After 544 days of grounded flights, South African Airlines (SAA) has emerged from bankruptcy proceedings with its first plane having flown on September 23 after flights were grounded in March 2020, and not necessarily only because of the Covid-19 pandemic.
SAA was once the second-largest airline in Africa, after Ethiopian Airlines, and the airline survived for decades on government bail-outs, experiencing rout cuts even before the full effect of the Covid-19 pandemic was felt across the globe.
In June, the South African government agreed that a 51% stake in SAA would be sold to the Takatso Consortium, which paved the way for a potential capital injection of over 2.9 billion ZAR. Following a state bail-out of over 7.3 billion ZAR and restructuring of its overall debt, SAA only emerged from bankruptcy after it had cut hundreds of jobs.
SAA takes to the sky yet again
Thursday morning saw the slimmed-down airline operate its first flight in over a year from Johannesburg to Cape Town, and passengers on the flight were greeted on departure by singing and dancing airline staff.
However, even if SAA is up and running yet again, it is merely a shadow of its former self operating only six aircraft of its previous 46 total.

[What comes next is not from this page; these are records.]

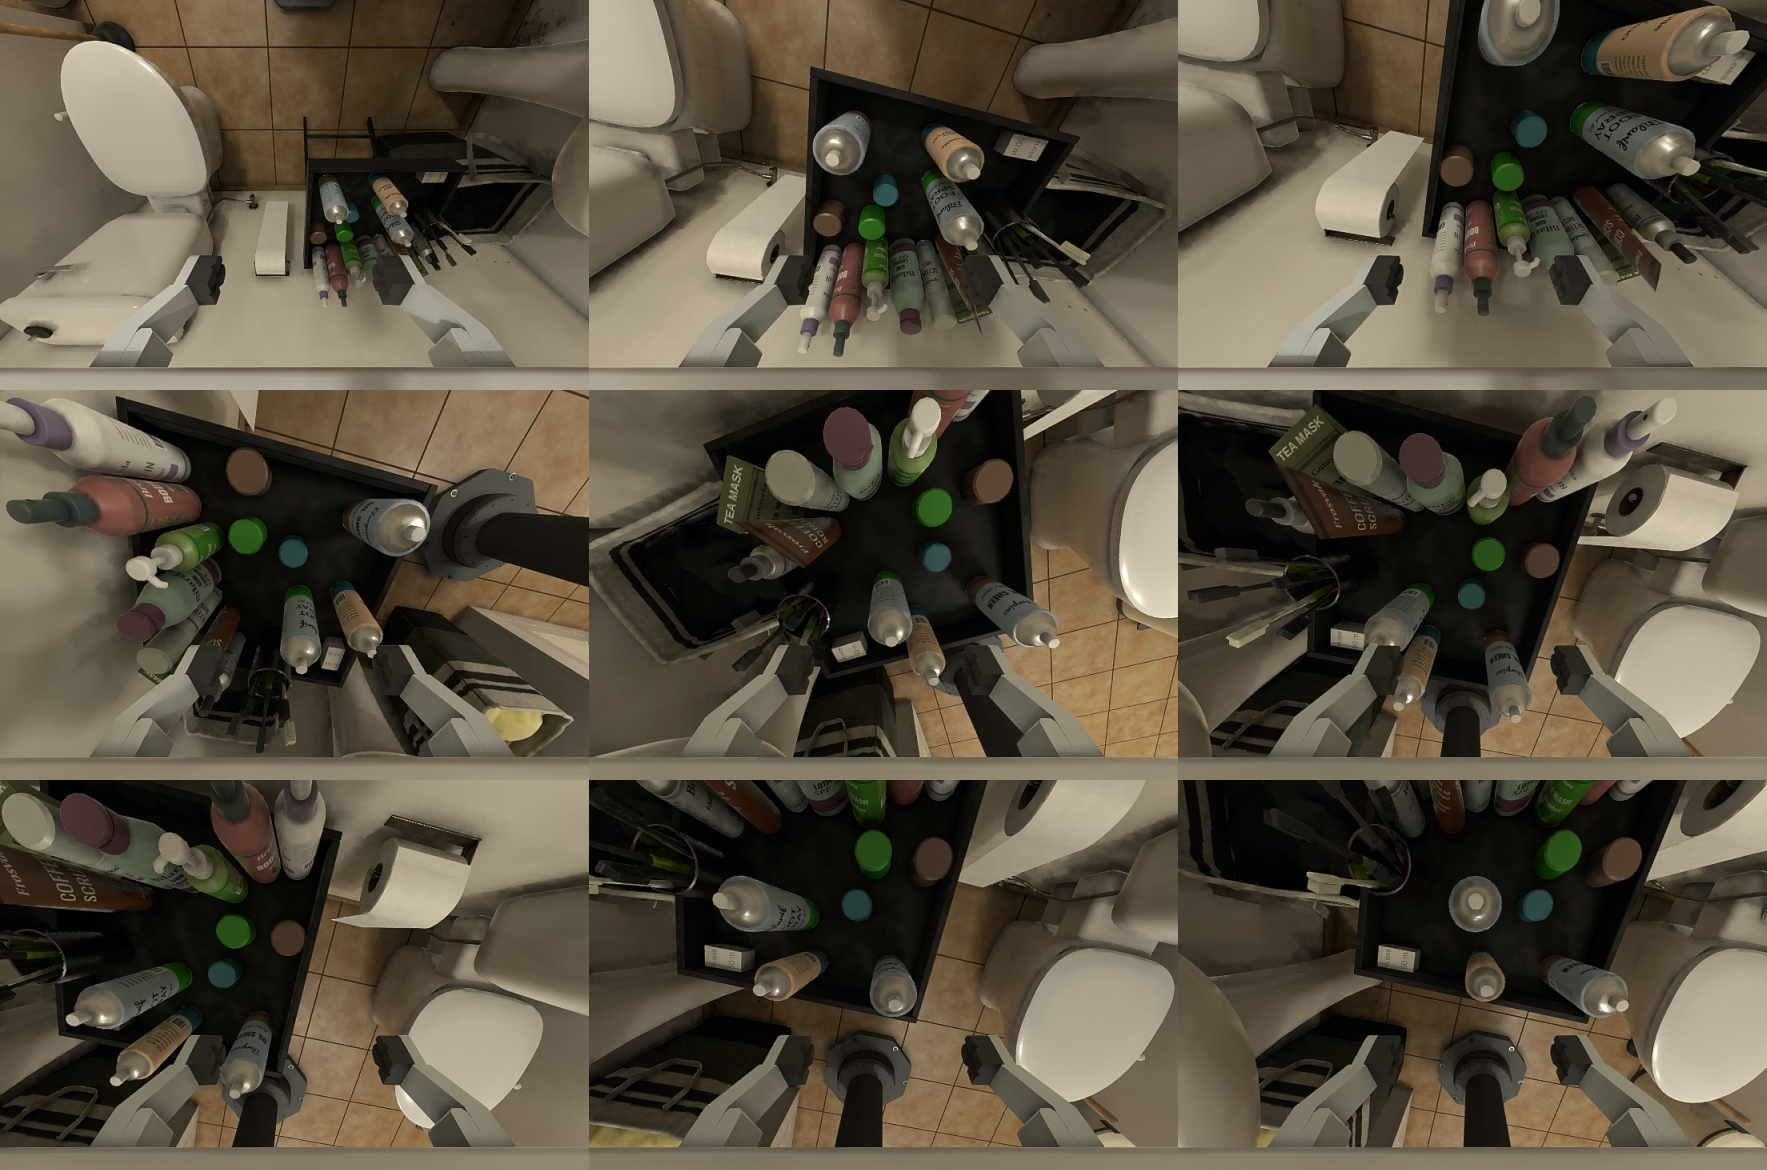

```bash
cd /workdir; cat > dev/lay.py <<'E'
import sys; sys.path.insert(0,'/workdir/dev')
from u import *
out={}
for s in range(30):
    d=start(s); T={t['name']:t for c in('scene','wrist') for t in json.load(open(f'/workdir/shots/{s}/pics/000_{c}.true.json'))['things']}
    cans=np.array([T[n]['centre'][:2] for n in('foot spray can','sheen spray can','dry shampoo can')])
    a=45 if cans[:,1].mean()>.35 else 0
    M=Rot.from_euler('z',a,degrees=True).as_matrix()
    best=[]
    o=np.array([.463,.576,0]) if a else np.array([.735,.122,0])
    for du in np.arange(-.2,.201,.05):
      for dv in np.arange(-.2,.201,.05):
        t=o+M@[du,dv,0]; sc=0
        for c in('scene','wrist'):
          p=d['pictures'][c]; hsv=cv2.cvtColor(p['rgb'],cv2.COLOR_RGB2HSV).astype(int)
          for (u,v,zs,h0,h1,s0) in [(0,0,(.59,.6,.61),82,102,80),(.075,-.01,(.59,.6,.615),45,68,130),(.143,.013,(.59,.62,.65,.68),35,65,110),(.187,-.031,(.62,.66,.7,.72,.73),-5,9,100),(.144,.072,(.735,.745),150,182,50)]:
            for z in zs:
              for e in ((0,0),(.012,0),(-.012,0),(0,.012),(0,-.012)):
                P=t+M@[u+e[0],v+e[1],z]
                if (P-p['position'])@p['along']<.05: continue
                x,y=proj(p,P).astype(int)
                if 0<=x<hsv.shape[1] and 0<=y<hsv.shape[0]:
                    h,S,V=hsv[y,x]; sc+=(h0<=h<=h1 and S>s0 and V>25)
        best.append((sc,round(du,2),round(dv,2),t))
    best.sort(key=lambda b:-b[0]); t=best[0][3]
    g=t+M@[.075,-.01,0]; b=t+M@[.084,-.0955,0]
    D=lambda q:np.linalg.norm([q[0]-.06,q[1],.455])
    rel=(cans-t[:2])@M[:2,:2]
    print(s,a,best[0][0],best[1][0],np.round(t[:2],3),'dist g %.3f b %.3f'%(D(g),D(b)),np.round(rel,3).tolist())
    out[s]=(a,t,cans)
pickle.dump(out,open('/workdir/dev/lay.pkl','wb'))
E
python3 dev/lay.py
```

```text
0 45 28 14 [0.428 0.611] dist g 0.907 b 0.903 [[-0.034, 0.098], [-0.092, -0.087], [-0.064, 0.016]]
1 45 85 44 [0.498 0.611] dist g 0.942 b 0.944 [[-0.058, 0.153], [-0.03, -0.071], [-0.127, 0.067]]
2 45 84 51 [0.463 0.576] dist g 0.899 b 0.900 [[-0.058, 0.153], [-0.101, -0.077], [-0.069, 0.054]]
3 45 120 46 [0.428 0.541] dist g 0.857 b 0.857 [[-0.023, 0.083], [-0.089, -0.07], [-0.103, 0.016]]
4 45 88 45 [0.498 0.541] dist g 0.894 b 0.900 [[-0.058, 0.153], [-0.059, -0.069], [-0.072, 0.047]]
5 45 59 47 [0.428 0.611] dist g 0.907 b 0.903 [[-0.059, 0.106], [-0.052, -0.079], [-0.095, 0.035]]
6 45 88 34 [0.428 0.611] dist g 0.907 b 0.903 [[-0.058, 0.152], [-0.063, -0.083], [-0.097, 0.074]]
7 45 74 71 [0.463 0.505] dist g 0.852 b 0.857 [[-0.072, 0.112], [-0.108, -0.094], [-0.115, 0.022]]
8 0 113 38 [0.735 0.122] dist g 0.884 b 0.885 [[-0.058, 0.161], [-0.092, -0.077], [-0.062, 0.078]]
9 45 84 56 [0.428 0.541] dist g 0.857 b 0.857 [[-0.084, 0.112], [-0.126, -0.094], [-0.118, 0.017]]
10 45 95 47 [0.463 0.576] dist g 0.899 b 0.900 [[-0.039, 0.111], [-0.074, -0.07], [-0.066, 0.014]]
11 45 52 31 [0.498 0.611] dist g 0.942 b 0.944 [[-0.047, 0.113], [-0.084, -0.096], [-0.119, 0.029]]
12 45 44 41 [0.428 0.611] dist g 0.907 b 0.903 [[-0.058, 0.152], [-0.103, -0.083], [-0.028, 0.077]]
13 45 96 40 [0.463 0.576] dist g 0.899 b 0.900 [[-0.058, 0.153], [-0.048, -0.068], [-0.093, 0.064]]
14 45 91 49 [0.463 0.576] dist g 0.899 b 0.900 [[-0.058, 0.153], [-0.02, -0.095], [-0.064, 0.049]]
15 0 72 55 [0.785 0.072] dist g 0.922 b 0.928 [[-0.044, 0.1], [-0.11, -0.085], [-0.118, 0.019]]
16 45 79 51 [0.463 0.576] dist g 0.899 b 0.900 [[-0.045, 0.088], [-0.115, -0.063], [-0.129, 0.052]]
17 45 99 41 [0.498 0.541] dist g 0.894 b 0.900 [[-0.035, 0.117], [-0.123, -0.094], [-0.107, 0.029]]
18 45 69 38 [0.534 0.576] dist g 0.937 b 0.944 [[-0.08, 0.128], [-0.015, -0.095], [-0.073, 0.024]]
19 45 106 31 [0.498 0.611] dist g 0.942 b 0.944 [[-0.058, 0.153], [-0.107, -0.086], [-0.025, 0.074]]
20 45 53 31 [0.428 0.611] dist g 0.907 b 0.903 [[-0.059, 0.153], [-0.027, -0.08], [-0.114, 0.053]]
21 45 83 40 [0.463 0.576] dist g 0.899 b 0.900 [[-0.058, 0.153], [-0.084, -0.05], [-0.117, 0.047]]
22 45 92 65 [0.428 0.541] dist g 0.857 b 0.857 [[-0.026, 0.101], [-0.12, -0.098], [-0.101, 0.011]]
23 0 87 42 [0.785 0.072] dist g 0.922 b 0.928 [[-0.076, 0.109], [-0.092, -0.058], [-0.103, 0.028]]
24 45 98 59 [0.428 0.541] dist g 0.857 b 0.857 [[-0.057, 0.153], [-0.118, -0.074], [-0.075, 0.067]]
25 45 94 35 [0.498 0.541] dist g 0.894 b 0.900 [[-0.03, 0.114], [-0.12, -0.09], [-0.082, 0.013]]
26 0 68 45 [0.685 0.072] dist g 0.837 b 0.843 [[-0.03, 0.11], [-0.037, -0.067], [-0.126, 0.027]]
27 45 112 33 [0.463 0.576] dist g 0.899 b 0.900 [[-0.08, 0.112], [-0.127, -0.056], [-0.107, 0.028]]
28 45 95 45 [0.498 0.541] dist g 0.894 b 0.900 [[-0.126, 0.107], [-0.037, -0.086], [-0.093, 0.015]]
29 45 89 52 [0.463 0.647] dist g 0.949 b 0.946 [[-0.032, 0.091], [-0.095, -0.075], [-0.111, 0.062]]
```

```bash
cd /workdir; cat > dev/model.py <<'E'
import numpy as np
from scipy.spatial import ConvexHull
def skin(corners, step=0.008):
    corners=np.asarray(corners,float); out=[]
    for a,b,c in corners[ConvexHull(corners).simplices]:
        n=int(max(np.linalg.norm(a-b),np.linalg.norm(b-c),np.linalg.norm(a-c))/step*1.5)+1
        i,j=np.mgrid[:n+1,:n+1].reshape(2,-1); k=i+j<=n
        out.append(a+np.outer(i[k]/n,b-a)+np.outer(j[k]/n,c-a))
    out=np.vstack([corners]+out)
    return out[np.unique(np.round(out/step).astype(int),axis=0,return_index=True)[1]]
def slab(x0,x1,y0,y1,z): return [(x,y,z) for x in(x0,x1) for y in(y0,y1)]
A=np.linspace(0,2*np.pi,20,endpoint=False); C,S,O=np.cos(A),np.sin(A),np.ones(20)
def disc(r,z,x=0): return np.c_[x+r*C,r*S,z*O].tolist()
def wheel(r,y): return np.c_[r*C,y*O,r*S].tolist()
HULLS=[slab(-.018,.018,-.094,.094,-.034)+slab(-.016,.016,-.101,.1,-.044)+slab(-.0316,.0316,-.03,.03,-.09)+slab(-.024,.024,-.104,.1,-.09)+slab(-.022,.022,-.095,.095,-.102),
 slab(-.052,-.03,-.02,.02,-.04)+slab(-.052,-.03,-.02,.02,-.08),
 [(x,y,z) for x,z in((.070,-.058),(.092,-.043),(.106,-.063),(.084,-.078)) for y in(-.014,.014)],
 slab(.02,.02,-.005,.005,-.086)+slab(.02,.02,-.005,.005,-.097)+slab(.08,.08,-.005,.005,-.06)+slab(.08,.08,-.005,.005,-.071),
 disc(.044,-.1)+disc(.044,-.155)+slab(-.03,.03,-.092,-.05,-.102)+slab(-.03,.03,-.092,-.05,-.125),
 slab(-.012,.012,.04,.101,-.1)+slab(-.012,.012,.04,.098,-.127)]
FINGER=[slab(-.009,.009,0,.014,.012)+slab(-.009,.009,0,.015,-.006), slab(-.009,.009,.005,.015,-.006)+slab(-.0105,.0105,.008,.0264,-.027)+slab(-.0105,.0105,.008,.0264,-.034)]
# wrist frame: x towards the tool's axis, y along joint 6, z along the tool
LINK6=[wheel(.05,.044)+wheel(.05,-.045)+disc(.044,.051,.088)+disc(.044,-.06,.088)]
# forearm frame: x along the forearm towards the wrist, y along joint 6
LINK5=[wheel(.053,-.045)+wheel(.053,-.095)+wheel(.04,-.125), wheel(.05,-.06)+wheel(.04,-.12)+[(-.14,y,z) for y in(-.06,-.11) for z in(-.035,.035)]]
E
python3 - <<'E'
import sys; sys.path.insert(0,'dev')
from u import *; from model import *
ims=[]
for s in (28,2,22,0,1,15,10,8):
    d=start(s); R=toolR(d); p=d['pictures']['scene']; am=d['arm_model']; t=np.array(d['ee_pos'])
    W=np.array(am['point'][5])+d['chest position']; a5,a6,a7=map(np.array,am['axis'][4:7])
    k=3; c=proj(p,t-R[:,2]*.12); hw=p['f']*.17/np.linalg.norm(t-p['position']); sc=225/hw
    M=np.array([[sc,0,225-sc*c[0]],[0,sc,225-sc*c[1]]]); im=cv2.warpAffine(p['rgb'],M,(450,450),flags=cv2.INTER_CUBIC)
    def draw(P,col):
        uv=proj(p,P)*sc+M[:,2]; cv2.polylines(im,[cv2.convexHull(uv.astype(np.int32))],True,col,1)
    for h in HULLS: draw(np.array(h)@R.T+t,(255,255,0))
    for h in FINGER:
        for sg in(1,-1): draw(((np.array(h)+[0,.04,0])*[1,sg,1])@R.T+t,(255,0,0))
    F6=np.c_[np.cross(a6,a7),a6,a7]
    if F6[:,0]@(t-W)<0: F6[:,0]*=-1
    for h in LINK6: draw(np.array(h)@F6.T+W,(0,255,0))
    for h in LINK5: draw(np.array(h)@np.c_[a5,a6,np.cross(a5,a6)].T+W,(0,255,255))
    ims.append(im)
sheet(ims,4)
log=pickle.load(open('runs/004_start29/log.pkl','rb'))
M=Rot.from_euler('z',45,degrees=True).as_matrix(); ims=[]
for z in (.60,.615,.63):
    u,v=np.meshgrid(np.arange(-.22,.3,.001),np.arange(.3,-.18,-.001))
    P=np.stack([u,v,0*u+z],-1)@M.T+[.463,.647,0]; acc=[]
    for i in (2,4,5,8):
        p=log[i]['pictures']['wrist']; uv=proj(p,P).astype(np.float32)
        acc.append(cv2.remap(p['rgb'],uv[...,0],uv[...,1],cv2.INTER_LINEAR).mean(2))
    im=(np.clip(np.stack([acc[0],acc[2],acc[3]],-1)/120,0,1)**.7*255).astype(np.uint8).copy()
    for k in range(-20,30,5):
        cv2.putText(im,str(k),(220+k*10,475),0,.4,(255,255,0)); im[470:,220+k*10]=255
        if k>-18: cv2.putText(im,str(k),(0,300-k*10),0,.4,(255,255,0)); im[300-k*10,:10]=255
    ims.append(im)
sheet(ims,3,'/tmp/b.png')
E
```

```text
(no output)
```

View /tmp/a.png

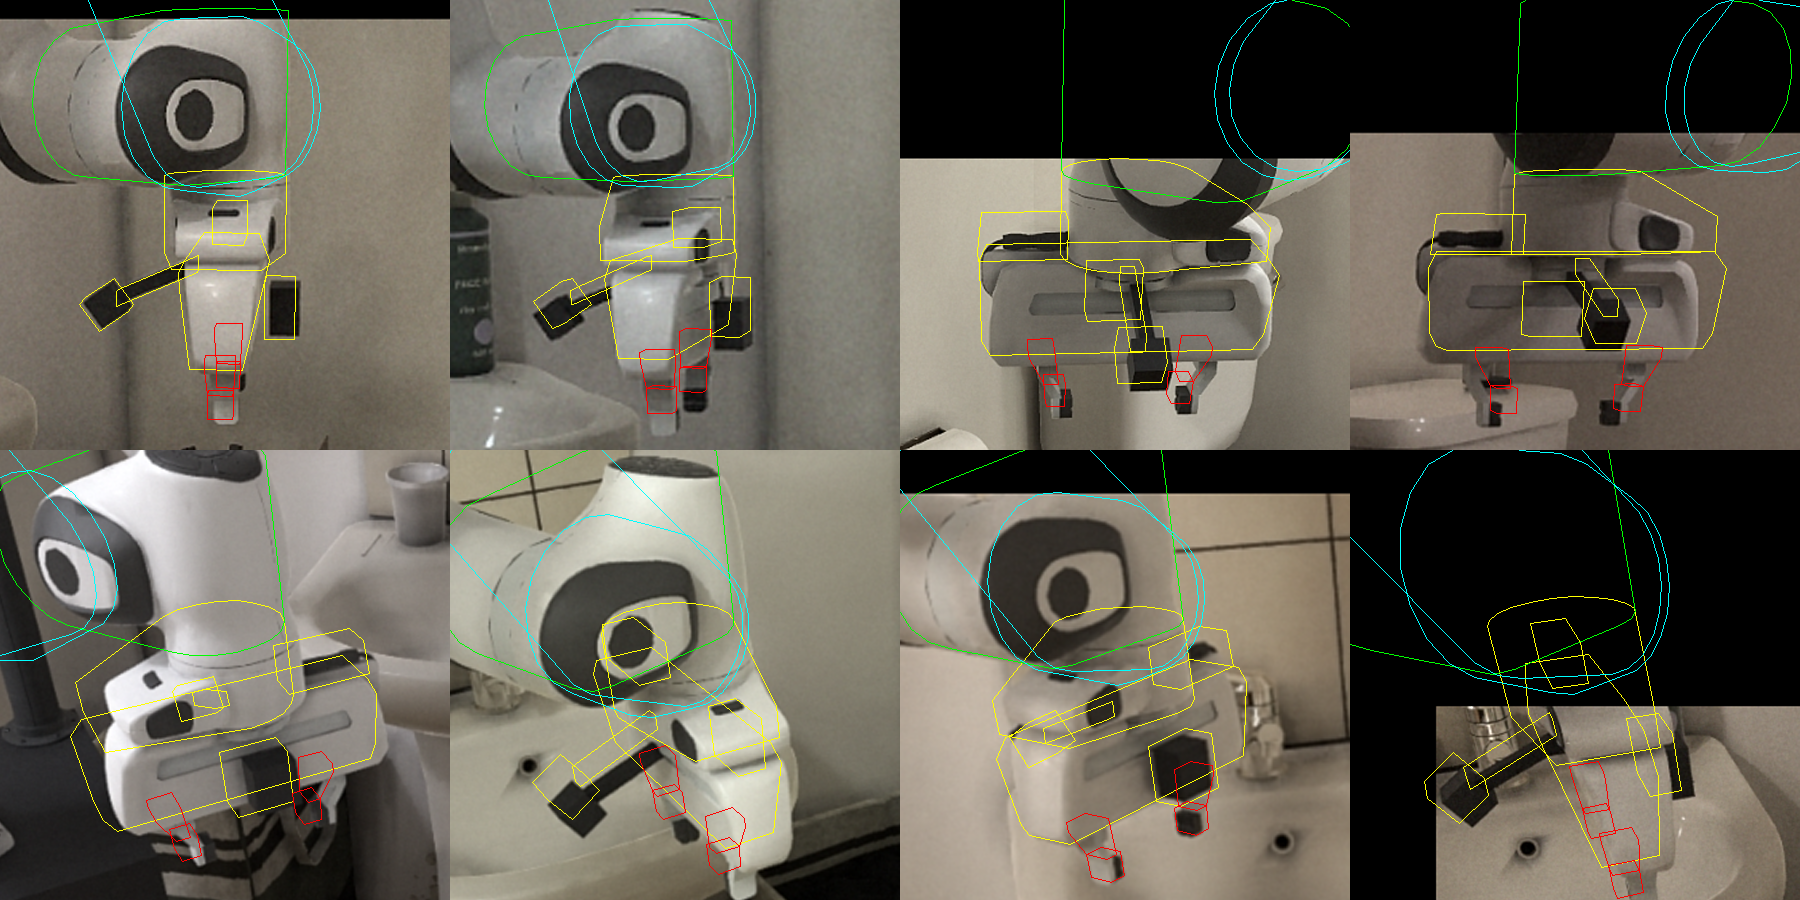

In addition to its domestic route that resumed on Thursday, SAA plans to start its regional services next week to Lusaka, Accra, Kinshasa, Maputo, and Harare.
The issues that surround the airline is only one of many examples of challenges that state-owned enterprises in South Africa face, especially with widespread corruption as one of the main problems.
SAA has been using public funds for decades and many are interested to see if operations will be sustainable after it emerged from bankruptcy and whether it can redeem its reputation.